Cependant, quand la pandémie de covid-19 a frappé en 2020, les conséquences se sont fait durement ressentir, affectant à la fois la production et l’accès aux marchés.
C’est dans ce contexte que la FAO et le PNUE ont lancé l’initiative ONU-REDD dans la région pour venir en aide aux agriculteurs. Financée par la Direction du développement et de la coopération (DDC) de la Suisse, l’initiative ONU-REDD est mise en œuvre conjointement par la FAO et le PNUE, en collaboration avec le secrétariat de l’Association des nations de l’Asie du Sud-Est (ASEAN), le Centre des peuples et forêts (RECOFTC) et d’autres partenaires.
En s’appuyant sur la sécurisation des droits fonciers opérée grâce au programme de foresterie communautaire du pays, l’équipe ONU-REDD a dispensé à Pendi et sa communauté des formations visant à développer leurs compétences techniques en agroforesterie. Ce soutien a joué un rôle crucial dans la redynamisation de leurs moyens de subsistance après la covid-19.

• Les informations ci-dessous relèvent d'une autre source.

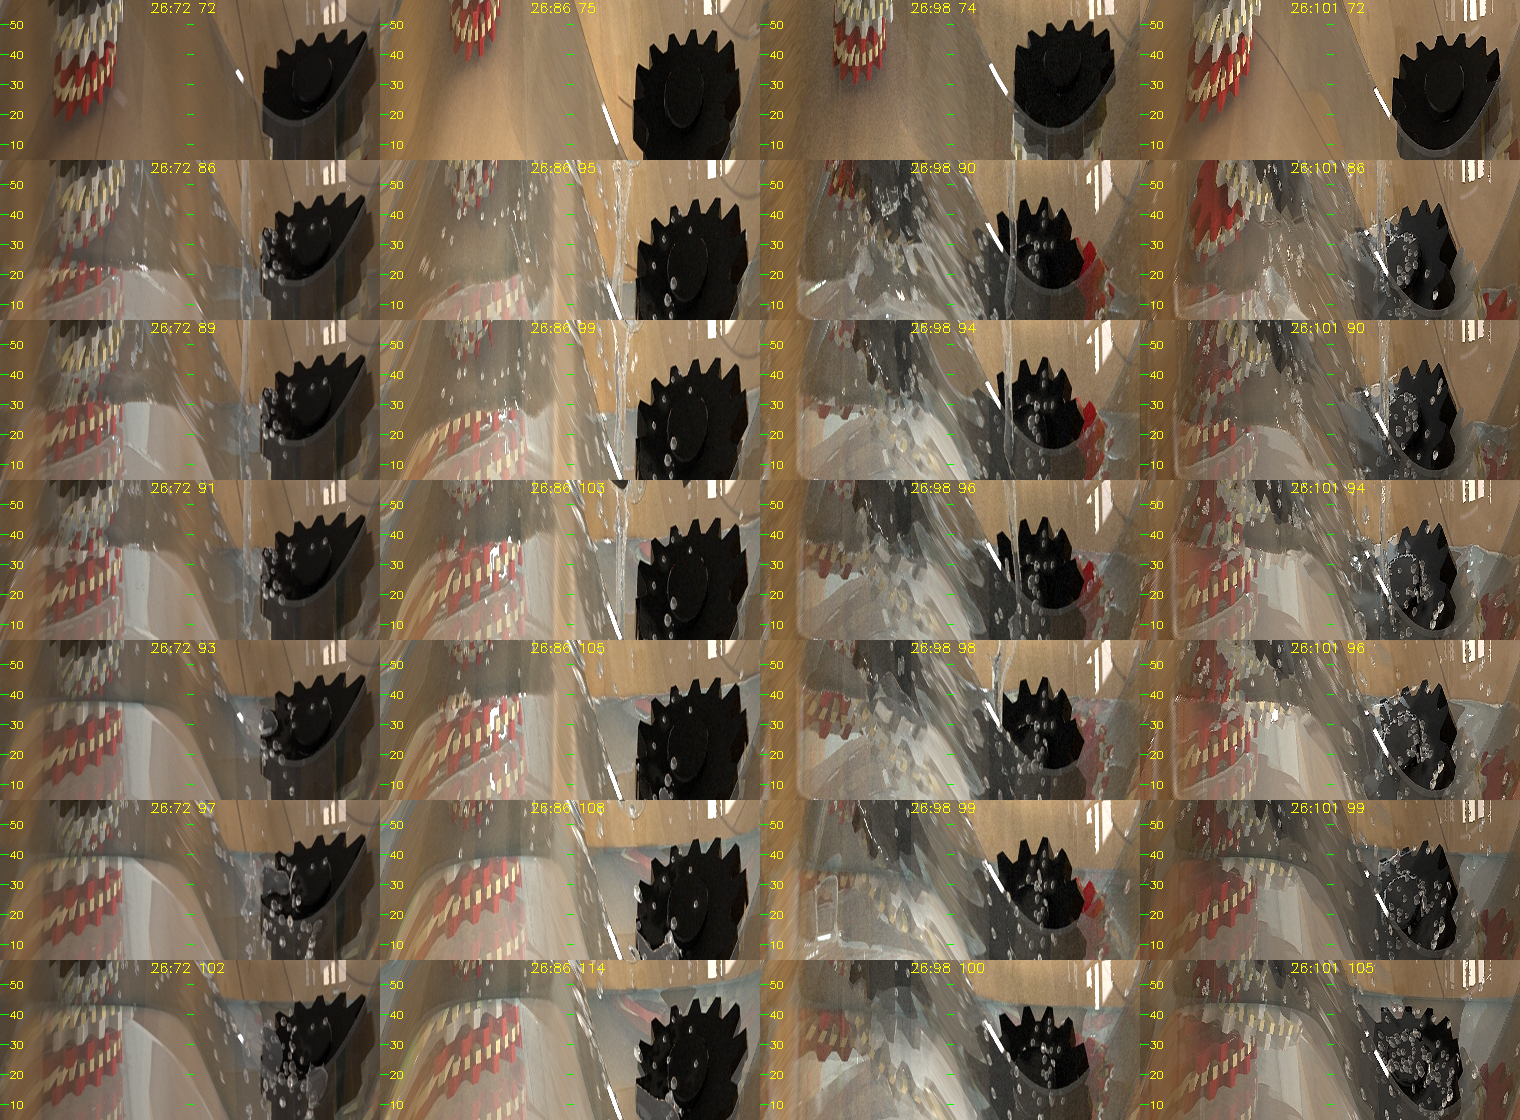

A ce jour, des titres de propriété correspondant à 5,6 millions d’hectares de forêts d’État ont été délivrés à 1 million de foyers en Indonésie. ©PNUE/Taufany Eriz
Réaliser le potentiel de la foresterie communautaire
En Indonésie et ailleurs, l’équipe ONU-REDD s’efforce «d’accroitre la reconnaissance [de la foresterie communautaire] comme mesure d’atténuation et d’adaptation aux fins de la réduction des émissions de gaz à effet de serre», explique Serena Fortuna, cheffe d’équipe ONU-REDD à la FAO. «Il est aussi important de contribuer à briser le lien entre agriculture et déforestation», ajoute-t-elle.
L’équipe ONU-REDD fournit aux populations locales un meilleur accès au financement et aux marchés, ce qui constitue «un facteur clé dans la réalisation du plein potentiel de la foresterie communautaire en Indonésie», indique Alexis Corblin, conseiller technique principal du PNUE sur le climat et les forêts. «Cette approche permet de promouvoir des résultats favorables sur le plan environnemental tout en créant des possibilités de développer l’entrepreneuriat et les moyens de subsistance.»
L’expérience de Pendi montre que la foresterie communautaire peut constituer une approche prometteuse en ce qui concerne l’amélioration des moyens de subsistance des populations tout en préservant les forêts et la biodiversité. Des terres autrefois dégradées ont été transformées en écosystèmes permettant stockage de carbone, stabilisation des pentes et meilleure qualité de l’eau, de l’air et des sols.
L’équipe chargée de l’initiative ONU-REDD met en œuvre des activités non seulement en Indonésie, mais aussi au Cambodge et en République démocratique populaire lao. En fournissant un soutien adéquat aux populations, les initiatives de foresterie communautaire peuvent permettre de réaliser l’immense potentiel des forêts en matière d’atténuation des effets du changement climatique, tout en offrant un avenir plus équitable pour tous.